A great deal of what drives sociopolitical life in the U.S. has more to do with core beliefs regarding humanity's nature as a whole viz. good and evil rather than the visages of left and right. On one side, there are the people who believe humanity is inherently flawed, that we all can't be trusted, that we need to be governed. (Note that this belief straddles both left and right, both historically and presently: this applies to Lenin as much as it does to Cheney.) On the other side, there are those who believe in our inherent goodness, that generosity is a prevalent attribute, that true democracy is nurtured from the ground up: the Zinns and Kuciniches (and yes, Ron Pauls, his backward views on abortion and “the border” notwithstanding) of the world. Unfortunately for the adherents of both sides of this debate, human beings appear to be capable of vast acts of kindness as well as unspeakable cruelty. As is evidenced by landmark studies such as the Milgram and Stanford Prison Experiments, cruelty is tied as much to circumstance as it is to individual beliefs or character, while more recent research indicates inherent human tendencies towards mutual support systems and cooperation [1].
Is it possible that “good vs. evil” when presented in an absolutist fashion is not complex enough to embody the emotional and psychological realities that we contend with daily?

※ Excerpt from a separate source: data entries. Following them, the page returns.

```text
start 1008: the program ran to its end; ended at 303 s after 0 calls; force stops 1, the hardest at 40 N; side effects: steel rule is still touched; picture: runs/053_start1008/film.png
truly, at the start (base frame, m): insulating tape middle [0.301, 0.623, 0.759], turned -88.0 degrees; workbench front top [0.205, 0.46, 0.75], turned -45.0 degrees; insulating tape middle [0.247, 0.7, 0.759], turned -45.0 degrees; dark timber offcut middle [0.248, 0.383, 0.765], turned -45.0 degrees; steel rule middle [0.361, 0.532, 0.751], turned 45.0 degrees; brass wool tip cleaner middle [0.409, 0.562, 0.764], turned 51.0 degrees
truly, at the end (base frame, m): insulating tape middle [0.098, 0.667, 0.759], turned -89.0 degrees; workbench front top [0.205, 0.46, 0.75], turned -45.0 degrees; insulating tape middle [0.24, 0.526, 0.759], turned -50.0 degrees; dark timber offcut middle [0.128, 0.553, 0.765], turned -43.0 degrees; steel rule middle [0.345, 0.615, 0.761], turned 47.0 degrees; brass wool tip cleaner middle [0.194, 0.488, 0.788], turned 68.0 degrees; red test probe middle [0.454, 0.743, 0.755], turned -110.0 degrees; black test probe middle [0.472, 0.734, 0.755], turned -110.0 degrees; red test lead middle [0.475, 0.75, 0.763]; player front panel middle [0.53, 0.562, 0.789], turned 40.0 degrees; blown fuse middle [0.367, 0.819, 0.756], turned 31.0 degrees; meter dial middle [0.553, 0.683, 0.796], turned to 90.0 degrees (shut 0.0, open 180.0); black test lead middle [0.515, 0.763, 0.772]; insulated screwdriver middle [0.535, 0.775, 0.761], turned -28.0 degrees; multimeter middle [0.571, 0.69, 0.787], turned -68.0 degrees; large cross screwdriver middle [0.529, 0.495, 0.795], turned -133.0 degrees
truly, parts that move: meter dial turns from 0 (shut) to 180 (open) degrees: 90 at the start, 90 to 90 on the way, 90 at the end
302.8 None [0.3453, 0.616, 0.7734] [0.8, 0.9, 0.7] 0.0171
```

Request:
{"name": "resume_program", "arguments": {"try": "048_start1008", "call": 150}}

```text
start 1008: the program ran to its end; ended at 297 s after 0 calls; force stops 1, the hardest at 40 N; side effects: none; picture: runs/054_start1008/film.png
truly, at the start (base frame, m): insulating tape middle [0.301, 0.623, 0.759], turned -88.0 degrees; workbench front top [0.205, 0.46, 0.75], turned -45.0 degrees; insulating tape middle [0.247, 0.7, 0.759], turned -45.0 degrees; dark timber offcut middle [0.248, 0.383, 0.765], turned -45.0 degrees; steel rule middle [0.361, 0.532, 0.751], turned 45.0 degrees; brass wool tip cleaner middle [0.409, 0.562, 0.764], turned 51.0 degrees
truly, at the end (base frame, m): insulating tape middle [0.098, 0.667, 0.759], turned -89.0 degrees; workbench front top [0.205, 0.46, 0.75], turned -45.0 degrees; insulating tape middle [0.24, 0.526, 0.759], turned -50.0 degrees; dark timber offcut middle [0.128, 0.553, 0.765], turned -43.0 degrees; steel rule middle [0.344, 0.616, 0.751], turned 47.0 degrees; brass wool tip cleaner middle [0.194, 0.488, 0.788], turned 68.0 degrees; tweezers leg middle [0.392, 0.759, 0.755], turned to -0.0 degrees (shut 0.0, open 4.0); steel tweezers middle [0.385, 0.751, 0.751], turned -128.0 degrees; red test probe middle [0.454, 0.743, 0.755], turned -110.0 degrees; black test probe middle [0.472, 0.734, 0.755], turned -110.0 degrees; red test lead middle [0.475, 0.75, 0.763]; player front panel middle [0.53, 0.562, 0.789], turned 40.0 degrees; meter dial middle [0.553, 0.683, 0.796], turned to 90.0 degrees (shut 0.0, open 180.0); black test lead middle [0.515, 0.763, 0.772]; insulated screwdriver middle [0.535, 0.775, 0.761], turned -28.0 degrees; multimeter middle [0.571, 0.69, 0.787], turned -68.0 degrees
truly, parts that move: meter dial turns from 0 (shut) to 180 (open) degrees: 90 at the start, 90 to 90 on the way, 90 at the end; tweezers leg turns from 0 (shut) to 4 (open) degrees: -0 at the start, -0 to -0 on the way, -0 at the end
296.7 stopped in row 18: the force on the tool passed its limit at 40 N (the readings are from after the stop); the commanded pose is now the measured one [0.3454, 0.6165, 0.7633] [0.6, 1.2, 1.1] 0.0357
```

Consider a frequent example used to uphold this dichotomy: the consequences of wars throughout the 20th century, especially World War II. Axis? Evil. Allies? Good – simply because in order to defeat the ravages of unchecked malevolence, you need a benevolent force to defeat it. The consequence of casting all moments following WWII in this light is that it obscures whatever future crimes against humanity that may be occurring, including many of the ones that lie directly under our noses – Iraq, Katrina, Palestine – as well as the ones that have been with us for quite some time, but that were propelled into metastasis by Nazi Germany. (I will leave it to the reader to decypher how far this particular cancer has spread, and in what forms. Furthermore, this mapping of good vs. evil applies to canonic left/right ideology as well. For example, is individualism “good” and collectivism “evil,” or vice versa? This is an unmistakably false equation in both directions when you consider that what passes for good or evil in this instance largely depends on where you sit within the left/right divide. The left (or again, what passes for such in the U.S.) is mostly about addressing the results of unchecked individualism in service to capital, along with touting a highly vocal yet mostly dulled and outmoded sense of collective purpose (think the aforementioned protests and such here), while the right tends to consist of misguided attempts to forge collective meaning (religious, traditionalist or otherwise), without much of a concern for the consequences of an individual's actions in the “free” market. The problem with framing individualism and collectivism in this way lies in the presumption that there
is a uniform answer that is applicable to all situations and to all people. Consider power law distribution[2], wisdom of crowds, the commons. All of these things are “collective,” but in ways that don't necessarily negate the individual. Conversely, consider that no one individual can survive without the assistance of others; ironically, this is most true of those who hold the most capital, whose grandiose hoardings of wealth depend on the subjugated labor of millions, “going Galt” notwithstanding.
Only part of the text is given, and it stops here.